Николай Охлопков Способность играть кого надо
Как-то в декабре 70-го года я заглянул вечером к своим знакомым и увидел, что по телевизору передают вечер, посвященный 70-летию со дня рождения Охлопкова (он умер за три года до этого, всего 67-ми лет, от склероза мозга).
Телепередача была построена как гимн Охлопкову и кончалась почти молебном в его честь. Все, кто находился на сцене (а передача велась из театра), поворачивались спиной к зрительному залу, а лицом к портрету, висевшему в глубине сцены, и, воздев руки, стояли так, замерев под соответствующую торжественную музыку. Безвкусица этой сцены, могла конкурировать только с идолопоклонническими тенденциями тех времен, истинным и любимым сыном которых был Охлопков. Именно так сказал о нем один из выступавших, и это была единственная правда за весь вечер, да и то высказанная совсем в другом смысле.

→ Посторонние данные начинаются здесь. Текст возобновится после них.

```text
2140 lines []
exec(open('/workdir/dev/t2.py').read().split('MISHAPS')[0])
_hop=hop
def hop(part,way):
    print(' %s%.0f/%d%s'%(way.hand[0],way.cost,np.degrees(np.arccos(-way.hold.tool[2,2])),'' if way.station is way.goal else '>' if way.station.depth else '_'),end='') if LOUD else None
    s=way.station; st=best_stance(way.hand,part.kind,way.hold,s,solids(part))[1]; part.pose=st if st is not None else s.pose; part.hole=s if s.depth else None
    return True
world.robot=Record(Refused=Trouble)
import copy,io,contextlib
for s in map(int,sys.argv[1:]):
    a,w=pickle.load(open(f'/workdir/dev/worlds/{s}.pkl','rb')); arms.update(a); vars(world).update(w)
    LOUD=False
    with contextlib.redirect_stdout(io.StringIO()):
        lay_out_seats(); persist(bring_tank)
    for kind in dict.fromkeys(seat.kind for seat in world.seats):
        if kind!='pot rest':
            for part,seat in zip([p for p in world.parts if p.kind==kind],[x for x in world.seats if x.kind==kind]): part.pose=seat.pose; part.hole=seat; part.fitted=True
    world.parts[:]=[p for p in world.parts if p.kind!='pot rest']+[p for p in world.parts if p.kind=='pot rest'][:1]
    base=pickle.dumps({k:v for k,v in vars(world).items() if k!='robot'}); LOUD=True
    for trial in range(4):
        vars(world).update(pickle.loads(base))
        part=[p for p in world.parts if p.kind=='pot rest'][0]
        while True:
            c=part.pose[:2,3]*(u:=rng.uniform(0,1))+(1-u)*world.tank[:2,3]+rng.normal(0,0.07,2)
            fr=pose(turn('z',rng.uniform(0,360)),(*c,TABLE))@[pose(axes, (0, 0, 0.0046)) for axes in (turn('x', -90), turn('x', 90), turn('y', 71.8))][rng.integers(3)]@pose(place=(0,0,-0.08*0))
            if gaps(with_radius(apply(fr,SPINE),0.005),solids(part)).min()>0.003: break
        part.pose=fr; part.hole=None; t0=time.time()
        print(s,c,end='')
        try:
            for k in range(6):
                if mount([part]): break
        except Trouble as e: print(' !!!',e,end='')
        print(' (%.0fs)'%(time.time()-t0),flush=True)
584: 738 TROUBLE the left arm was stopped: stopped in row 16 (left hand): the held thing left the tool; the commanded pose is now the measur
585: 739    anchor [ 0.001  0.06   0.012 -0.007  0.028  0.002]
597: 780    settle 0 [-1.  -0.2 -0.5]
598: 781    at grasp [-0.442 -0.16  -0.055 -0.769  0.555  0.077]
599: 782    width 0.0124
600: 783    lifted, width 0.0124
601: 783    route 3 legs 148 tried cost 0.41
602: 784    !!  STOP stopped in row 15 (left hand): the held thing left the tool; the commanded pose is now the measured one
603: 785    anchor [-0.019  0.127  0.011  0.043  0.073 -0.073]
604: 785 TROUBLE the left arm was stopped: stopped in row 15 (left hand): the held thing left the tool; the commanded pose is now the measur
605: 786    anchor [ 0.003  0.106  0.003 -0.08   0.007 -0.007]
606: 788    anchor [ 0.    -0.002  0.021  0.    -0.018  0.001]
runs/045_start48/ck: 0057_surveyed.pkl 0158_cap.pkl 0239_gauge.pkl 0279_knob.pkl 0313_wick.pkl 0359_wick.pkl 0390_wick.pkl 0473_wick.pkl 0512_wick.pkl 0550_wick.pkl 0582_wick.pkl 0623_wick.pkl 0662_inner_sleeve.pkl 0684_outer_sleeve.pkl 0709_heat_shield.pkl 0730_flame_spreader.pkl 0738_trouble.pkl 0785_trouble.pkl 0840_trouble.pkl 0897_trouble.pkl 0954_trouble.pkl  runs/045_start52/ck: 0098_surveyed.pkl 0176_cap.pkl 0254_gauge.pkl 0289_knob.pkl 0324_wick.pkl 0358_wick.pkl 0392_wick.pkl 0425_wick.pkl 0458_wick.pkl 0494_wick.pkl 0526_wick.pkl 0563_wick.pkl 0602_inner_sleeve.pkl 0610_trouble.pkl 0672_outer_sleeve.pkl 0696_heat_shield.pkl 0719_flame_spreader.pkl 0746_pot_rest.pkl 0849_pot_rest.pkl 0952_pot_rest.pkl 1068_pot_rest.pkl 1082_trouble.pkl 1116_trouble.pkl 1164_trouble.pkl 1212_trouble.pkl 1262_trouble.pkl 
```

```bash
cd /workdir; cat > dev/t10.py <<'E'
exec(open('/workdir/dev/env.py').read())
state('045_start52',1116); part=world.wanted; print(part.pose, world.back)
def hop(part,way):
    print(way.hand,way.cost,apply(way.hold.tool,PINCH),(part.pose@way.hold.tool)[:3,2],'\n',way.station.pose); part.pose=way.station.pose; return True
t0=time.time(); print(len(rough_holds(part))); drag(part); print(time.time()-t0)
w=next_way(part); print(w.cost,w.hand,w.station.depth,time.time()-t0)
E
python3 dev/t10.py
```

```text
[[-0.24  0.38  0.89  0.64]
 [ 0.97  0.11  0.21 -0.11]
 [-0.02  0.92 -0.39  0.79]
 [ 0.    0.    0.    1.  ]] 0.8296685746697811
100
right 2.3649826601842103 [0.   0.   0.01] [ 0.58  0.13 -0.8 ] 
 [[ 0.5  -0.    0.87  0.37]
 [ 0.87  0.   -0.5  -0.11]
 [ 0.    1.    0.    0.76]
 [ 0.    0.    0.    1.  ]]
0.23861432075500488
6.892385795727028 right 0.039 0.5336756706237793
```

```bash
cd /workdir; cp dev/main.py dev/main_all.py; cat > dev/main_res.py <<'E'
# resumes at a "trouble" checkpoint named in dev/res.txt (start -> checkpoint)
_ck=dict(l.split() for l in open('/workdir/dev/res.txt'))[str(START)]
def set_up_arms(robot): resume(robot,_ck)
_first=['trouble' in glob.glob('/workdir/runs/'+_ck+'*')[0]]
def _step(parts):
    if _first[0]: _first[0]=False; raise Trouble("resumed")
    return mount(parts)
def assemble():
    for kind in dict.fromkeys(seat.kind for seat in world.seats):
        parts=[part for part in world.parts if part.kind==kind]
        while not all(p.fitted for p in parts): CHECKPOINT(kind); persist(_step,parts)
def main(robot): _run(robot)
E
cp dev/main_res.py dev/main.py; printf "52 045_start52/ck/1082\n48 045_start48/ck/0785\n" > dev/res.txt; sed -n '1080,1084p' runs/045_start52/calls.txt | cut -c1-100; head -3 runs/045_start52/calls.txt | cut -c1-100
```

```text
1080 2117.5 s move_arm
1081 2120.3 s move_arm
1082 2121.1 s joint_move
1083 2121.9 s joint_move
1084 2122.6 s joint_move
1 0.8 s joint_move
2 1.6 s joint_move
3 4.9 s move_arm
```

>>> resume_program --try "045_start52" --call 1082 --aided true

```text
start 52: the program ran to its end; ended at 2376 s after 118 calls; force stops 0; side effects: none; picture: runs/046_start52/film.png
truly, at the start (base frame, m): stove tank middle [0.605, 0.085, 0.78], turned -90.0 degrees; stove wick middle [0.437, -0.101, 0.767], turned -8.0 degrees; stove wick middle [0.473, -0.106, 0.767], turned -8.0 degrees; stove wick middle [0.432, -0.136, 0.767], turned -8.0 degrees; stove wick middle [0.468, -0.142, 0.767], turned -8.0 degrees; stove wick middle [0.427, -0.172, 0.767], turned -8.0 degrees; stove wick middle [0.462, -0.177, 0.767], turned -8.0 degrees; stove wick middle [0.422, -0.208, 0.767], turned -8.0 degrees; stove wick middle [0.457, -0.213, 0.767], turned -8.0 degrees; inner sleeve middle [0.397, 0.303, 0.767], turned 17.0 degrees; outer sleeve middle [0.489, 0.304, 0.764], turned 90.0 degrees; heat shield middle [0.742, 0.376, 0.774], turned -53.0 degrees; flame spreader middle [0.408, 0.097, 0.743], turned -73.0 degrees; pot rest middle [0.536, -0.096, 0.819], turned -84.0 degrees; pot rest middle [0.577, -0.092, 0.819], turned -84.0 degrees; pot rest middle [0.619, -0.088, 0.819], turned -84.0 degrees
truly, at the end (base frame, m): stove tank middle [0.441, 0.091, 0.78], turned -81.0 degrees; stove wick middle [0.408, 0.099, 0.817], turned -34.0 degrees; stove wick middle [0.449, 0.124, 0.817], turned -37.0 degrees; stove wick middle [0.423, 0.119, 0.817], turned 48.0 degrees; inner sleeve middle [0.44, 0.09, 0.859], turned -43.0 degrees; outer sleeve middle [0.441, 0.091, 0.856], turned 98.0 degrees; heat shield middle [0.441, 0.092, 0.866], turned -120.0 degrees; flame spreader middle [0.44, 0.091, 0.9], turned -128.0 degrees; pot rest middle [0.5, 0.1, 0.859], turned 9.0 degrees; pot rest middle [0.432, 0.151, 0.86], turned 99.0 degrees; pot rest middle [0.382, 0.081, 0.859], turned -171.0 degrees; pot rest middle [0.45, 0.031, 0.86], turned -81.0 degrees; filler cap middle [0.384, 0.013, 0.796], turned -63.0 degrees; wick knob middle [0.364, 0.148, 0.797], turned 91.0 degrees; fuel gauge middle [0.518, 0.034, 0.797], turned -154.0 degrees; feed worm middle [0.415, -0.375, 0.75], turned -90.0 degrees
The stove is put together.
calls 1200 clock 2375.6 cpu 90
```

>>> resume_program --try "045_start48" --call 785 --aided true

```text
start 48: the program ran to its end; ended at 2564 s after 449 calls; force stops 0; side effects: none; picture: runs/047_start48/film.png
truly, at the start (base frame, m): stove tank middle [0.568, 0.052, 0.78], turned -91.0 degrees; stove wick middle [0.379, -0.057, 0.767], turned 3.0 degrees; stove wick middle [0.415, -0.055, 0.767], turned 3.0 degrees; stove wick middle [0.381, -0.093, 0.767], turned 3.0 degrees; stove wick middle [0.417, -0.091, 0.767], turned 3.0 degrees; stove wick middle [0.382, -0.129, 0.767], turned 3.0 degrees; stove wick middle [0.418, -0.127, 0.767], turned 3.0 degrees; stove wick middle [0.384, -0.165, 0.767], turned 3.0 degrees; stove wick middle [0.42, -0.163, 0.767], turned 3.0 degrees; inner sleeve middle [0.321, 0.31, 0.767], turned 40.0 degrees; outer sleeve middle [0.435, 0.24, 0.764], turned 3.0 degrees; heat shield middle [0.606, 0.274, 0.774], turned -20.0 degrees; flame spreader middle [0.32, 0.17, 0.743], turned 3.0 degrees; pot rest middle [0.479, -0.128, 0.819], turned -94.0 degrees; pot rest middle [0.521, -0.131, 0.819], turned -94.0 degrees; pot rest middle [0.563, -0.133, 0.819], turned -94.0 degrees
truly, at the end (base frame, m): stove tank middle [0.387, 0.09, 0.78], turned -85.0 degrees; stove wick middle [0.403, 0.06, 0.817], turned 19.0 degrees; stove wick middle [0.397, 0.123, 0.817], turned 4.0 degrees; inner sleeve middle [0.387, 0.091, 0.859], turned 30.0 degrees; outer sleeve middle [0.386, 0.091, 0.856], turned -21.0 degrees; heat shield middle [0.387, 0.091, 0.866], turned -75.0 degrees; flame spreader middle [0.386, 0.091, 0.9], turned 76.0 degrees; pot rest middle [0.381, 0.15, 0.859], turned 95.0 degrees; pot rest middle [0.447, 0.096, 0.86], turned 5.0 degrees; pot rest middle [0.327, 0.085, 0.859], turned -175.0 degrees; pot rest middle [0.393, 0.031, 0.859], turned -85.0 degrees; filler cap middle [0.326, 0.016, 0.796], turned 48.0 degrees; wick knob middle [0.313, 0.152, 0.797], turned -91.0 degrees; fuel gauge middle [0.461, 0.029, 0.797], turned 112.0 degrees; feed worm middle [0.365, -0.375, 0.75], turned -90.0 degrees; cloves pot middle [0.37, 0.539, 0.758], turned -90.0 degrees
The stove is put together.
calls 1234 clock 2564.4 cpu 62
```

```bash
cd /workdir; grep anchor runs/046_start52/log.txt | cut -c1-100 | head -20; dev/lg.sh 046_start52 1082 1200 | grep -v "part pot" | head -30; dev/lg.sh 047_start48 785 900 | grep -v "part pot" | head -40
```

Так как я находился в гостях, то не мог выключить телевизор и вынужден был досмотреть передачу до конца. Уйти тоже было неловко: человек, к которому я пришел, — симпатичная дама почтенного возраста — смотрела на экран с верой и интересом. А после окончания передачи обратила на меня умиленный взор и спросила: «Ведь вы знали его, не так ли? Он что, действительно был таким талантливым и благороднейшим человеком, как о нем тут говорили?» На что я не удержался и рассказал кое-что об Охлопкове. Всего лишь кое-что. Но и этого было достаточно, чтобы умиленный взор превратился в грустный, и дама с горечью вздохнула. Она поняла, что все, рассказанное мной, правда.
Так какова же правда об Охлопкове?
Как известно, инсценировка «Молодой гвардии» по роману Фадеева на сцене театра Маяковского имела успех. Ставил Охлопков, художником был Рындин. Это Рындин придумал образ спектакля: огромное, во всю сцену, ниспадающее сверху красное знамя. То была и декорация, и занавес, и символ, определяющий стиль, решение и пафос спектакля. А потому Охлопков все время на репетициях, как всегда темпераментно, восклицал: «Вадим! Ты — отец спектакля!» Тот упирался, заикаясь протестовал (Рындин вообще заикался), смущенно отнекивался, говоря, что это Охлопков, как постановщик, отец спектакля. Но Охлопков, если и соглашался с этим, то лишь с условием, что тогда Рындин мать спектакля. Или так: «Ну, хорошо, мы оба — отец и мать! Мы родили с тобой этот спектакль вместе, Вадим!» И он при всех обнимал его, восторженно заглядывая в глаза: «Этим занавесом, Вадим, ты подсказал мне все! Он решил спектакль! Нет, Вадим, ты и отец, и мать!»
Так или иначе, но когда подавали список к выдвижению на сталинскую премию, то его возглавляли Охлопков и Рындин, а далее уже следовали имена нескольких артистов.
В те времена не было обычая публиковать списки предварительно, для обсуждения и ознакомления граждан. А уж сразу — кому присуждено, и все.